Because of their sensitivity and specificity, monoclonal antibodies are critical basic science research tools and are the core technology for many diagnostic tests, such as those used to verify pregnancy or influenza infection. In the past decade, monoclonal antibodies have become the most successful new drug classification, with yearly sales exceeding $50 billion. Six of the top 15 selling drugs in this country are monoclonal antibodies and Humera, a mAb specific for the cytokine TNF is now the largest seller at 9.5 billion.

Areas of Expertise

CTAD can assist in, or perform any or all of the steps needed to generate high quality monoclonal antibodies for research or therapeutic uses, including:

  • Production of protein using various expression systems
  • Purification of protein
  • Immunization of appropriate host (potentially humanized mice)
  • Fusion and immortalization of B cell clones
  • Screening and selection of clones
  • Humanization of monoclonal antibodies made in non-human species
  • Production of human monoclonal antibodies using antibody-humanized mice from Regeneron Pharmaceuticals and Harbour BioMed
  • Isolation of antibody producing human B cells
  • Cloning and expression of human V genes
  • Target indifferent approach
  • Purification of antibodies
  • Sequencing, chimerization, and recombinant production of antibodies
  • Mycoplasma testing

CTAD is committed to developing monoclonal antibodies with potential use as therapeutics. Currently, a number of collaborations between CTAD/Mount Sinai investigators and pharmaceutical or biotech companies are in progress, including exclusive licensures for CTAD/Mount Sinai derived therapeutic antibody portfolios.
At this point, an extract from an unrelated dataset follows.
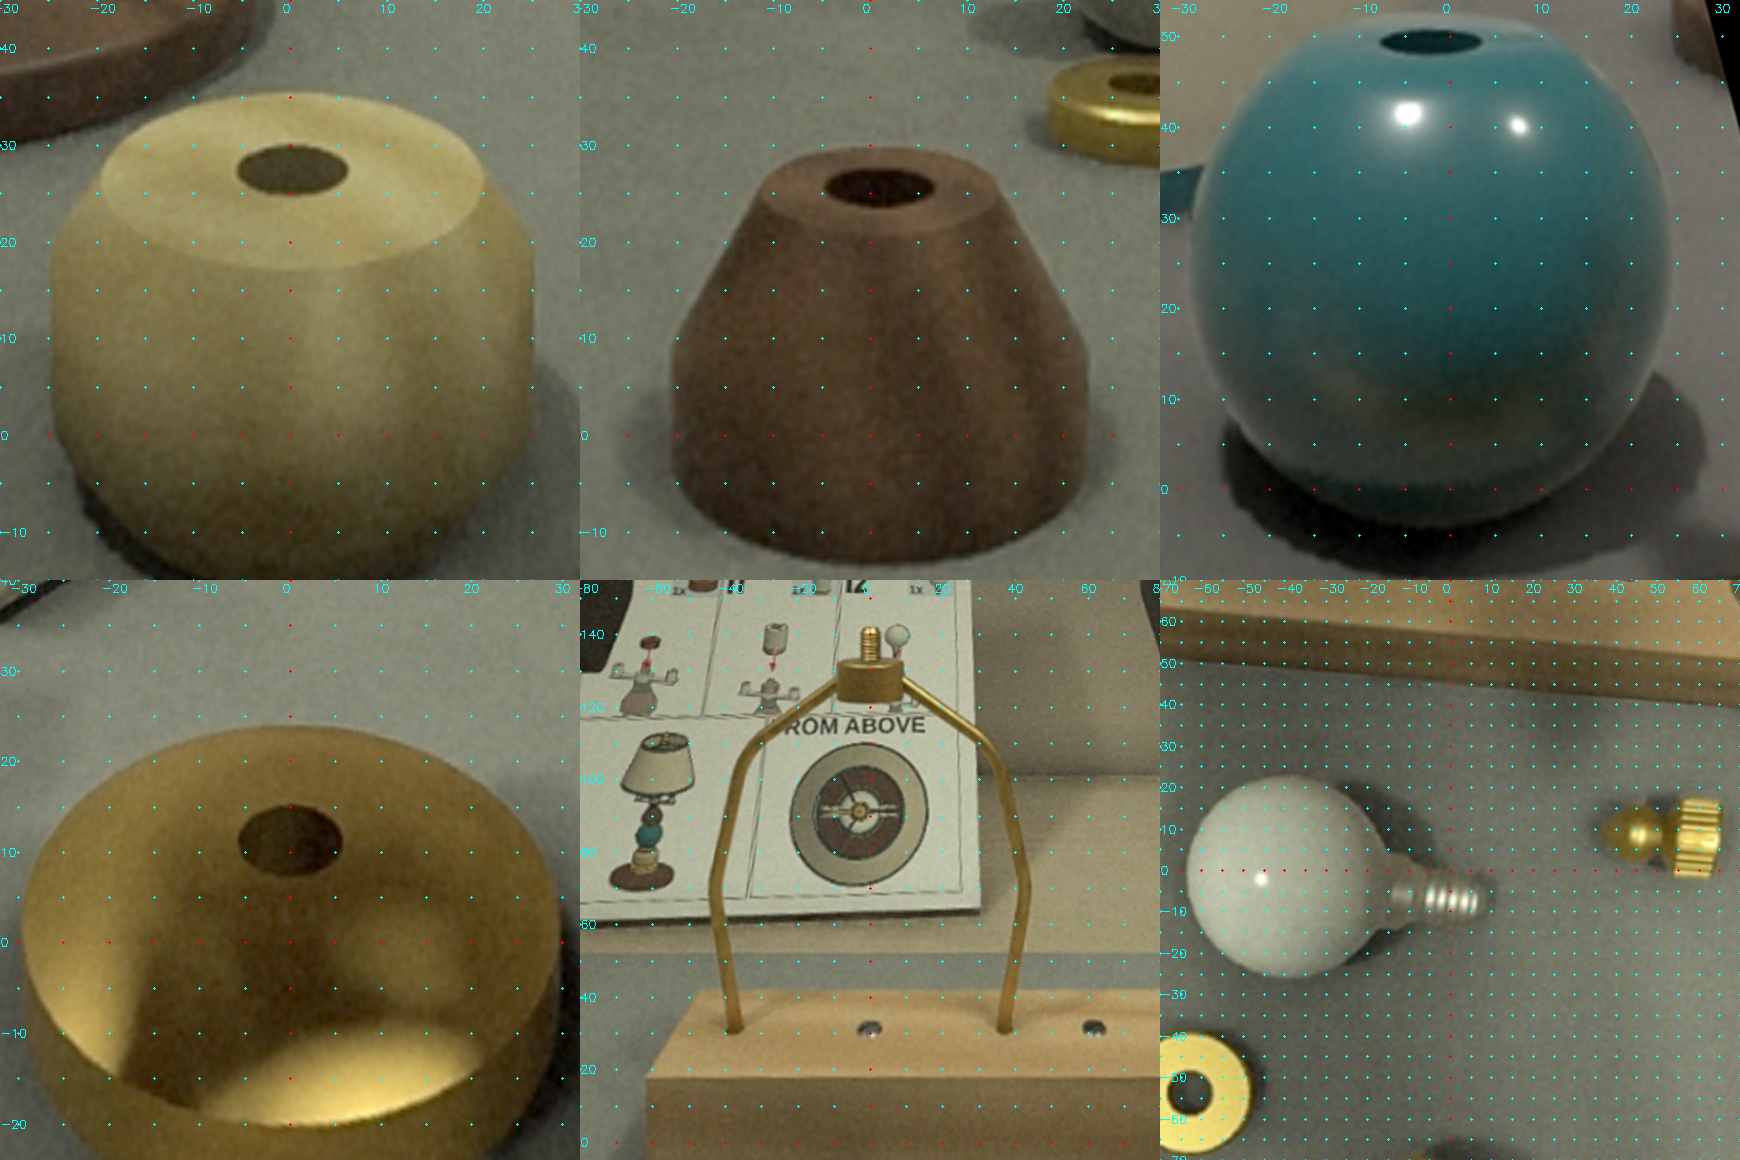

Calls for targets that address unmet medical needs are released annually to encourage Mount Sinai investigators to work with CTAD to produce human antibodies with therapeutic potential using Regeneron or Harbour human mice. Funding is available for investigators who have identified targets with potential therapeutic or diagnostic value. Investigators with targets that are scientifically novel and at an early stage of investigation are encouraged to apply. We will synthesize target proteins for immunization and screening, generate panels of monoclonal antibodies and collaborate with investigators to identify and characterize antibodies with the greatest commercial potential and therapeutic impact. Many of these projects are funded and the monoclonal antibodies produced are in various stages of licensing.